13 Lerecours ne porte donc que sur les produits et services énumérés au point 1 du dispositif de la décision attaquée.
14 En principe, dans l’étendue de ces produits et services, la chambre doit procéder à un nouvel examen complet du bien-fondé de l’opposition (23/09/2003, T-308/01, Kleencare, EU:T:2003:241, § 26; 14/12/2011, T-504/09, Völkl, EU:T:2011:739,
§ 54, 55; 18/03/2019, R 2470/2017-4, Aspiron/Aspirin, § 13. L’article 27 du RDMUE ne permet pas d’aboutir à une conclusion différente en l’espèce.
15 Dans deux procédures parallèles (25/06/2020, R 2132/2019-4, Sharetea/Charitea et 25/06/2020, R 2133/2019-4, Sharetea/Charitea),la chambre de céans a rejeté les recours de la demanderesse. Il peut être renvoyé à la motivation de ces décisions.
Sur la comparaison des produits concernés
16 Dans une comparaison détaillée, la division d’opposition a constaté que les produits et les services énumérés au point 1 du dispositif de la décision attaquée étaient identiques ou similaires (au moins légèrement) à ceux de la marque allemande antérieure no 302008076948. Les contestations de la plainte à cet égard restent en fin de compte infructueuses.

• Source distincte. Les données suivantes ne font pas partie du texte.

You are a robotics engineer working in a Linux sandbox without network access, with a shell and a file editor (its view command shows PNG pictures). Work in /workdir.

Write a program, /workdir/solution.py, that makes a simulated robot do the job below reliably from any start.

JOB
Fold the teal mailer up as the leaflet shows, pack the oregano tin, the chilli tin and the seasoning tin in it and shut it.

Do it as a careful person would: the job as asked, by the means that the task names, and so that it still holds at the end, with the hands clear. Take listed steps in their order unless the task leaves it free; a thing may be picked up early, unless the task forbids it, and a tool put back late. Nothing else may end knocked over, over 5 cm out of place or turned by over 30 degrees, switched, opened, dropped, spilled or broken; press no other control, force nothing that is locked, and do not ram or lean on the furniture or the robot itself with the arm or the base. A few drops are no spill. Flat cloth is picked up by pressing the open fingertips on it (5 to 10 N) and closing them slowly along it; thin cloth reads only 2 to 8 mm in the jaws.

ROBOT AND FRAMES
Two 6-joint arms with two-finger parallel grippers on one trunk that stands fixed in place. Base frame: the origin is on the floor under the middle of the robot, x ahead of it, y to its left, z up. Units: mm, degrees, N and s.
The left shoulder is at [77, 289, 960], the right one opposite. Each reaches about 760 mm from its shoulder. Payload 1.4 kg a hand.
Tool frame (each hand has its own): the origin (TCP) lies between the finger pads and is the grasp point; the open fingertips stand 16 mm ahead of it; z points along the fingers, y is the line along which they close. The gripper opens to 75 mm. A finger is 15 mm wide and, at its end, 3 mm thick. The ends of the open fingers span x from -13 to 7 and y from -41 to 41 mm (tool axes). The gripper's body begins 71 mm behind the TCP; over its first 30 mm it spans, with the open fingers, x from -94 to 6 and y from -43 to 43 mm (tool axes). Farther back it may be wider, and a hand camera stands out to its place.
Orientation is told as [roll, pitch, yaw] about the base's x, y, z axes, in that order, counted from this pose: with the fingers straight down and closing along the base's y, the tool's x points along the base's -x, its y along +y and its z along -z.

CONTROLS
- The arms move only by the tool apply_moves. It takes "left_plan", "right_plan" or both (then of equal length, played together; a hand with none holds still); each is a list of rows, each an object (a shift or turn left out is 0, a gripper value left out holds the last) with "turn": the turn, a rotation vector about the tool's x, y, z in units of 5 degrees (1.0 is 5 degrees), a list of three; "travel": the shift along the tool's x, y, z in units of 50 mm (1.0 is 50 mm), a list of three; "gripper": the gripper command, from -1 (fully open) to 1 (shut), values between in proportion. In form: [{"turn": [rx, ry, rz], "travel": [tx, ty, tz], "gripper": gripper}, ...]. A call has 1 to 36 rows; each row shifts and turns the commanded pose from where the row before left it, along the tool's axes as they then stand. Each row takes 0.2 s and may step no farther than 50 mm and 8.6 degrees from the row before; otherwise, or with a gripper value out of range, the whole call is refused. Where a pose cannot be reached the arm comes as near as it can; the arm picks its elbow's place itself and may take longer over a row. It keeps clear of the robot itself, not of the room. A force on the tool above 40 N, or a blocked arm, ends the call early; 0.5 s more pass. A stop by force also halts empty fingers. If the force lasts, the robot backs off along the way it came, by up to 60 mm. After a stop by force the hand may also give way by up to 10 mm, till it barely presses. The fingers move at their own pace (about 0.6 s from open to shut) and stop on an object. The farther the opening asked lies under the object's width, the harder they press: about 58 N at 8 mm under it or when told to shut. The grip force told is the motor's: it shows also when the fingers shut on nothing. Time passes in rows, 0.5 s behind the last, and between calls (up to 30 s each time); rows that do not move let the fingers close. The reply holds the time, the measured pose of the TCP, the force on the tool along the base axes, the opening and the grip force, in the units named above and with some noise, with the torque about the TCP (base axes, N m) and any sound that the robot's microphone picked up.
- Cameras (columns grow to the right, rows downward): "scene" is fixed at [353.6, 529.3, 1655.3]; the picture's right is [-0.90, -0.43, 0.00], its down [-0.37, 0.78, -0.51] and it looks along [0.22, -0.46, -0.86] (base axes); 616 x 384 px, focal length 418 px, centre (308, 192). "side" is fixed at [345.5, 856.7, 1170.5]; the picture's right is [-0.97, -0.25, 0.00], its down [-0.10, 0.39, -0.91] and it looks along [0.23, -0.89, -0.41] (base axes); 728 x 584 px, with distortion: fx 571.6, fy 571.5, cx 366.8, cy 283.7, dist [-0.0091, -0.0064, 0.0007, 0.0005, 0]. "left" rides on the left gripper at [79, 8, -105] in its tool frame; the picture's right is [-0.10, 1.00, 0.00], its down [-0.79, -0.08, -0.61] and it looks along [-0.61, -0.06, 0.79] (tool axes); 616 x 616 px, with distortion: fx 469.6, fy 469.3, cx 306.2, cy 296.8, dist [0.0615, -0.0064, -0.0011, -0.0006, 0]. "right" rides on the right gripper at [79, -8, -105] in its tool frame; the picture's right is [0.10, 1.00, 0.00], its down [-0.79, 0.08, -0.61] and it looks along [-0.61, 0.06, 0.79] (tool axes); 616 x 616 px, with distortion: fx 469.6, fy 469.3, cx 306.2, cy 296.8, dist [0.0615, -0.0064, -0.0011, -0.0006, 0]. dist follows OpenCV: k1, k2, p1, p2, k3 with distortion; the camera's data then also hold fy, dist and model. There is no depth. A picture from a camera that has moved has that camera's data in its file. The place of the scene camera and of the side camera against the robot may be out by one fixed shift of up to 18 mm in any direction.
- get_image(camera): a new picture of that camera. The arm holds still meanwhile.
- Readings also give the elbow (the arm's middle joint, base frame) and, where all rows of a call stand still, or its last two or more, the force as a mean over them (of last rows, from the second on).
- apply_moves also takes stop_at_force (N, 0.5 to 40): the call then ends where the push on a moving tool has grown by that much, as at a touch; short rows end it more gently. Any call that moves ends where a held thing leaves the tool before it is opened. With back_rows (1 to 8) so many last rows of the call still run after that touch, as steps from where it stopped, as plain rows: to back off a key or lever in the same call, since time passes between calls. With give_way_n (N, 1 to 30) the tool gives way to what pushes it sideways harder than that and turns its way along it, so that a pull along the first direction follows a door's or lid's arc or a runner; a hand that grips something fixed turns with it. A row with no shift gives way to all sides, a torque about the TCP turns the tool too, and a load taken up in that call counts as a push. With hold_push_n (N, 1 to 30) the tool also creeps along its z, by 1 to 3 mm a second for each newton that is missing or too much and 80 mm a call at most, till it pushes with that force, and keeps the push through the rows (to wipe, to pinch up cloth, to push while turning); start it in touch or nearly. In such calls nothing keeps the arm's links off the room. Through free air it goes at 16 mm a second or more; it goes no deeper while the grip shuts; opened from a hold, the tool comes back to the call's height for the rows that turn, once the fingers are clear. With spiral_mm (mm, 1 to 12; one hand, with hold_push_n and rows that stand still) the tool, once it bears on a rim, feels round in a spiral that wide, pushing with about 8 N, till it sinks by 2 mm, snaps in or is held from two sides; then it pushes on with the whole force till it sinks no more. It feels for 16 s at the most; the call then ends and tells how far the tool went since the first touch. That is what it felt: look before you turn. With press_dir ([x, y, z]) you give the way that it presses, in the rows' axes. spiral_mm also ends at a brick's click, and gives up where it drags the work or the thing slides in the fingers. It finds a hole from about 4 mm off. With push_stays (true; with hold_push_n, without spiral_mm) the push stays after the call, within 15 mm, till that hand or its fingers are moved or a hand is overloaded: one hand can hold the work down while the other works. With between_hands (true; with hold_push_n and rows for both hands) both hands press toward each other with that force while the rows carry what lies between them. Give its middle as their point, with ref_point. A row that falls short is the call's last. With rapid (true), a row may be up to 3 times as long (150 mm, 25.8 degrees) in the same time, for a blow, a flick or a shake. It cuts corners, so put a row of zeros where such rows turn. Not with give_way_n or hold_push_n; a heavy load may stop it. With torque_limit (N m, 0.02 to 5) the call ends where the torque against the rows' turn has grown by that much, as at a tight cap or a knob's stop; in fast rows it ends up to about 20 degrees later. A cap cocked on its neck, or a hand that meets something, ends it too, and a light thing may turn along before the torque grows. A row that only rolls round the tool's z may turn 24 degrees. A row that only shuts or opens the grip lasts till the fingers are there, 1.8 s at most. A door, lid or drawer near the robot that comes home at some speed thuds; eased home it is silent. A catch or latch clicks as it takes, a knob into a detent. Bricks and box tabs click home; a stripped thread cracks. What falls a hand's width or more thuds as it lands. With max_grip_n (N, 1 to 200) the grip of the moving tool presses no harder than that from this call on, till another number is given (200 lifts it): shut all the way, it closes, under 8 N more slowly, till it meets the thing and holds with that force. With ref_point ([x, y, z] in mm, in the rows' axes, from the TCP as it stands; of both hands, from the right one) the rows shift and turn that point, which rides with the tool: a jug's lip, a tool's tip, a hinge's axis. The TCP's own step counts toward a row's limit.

17 Les produits sont identiques lorsque les produits contestés comprennent, en tant que termes généraux plus larges, les produits de la marque antérieure (07/09/2006, T-133/05, Pam-Pim’s Baby-Prop, EU:T:2006:247, § 29).
18 Il en résulte l’identité des «boissons liquides à base de thé» (marque allemande antérieure) et des «boissons à base de thé» et des «boissons à base de thé avec goût de fruits» (demande attaquée).
19 L’appréciation de la similitude entre les produits et les services en cause doit tenir compte de tous les facteurs pertinents, y compris leur nature, leur destination, leur utilisation ainsi que leur caractère concurrent ou complémentaire (29/09/1998, C- 39/97, Canon, EU:C:1998:442, § 23).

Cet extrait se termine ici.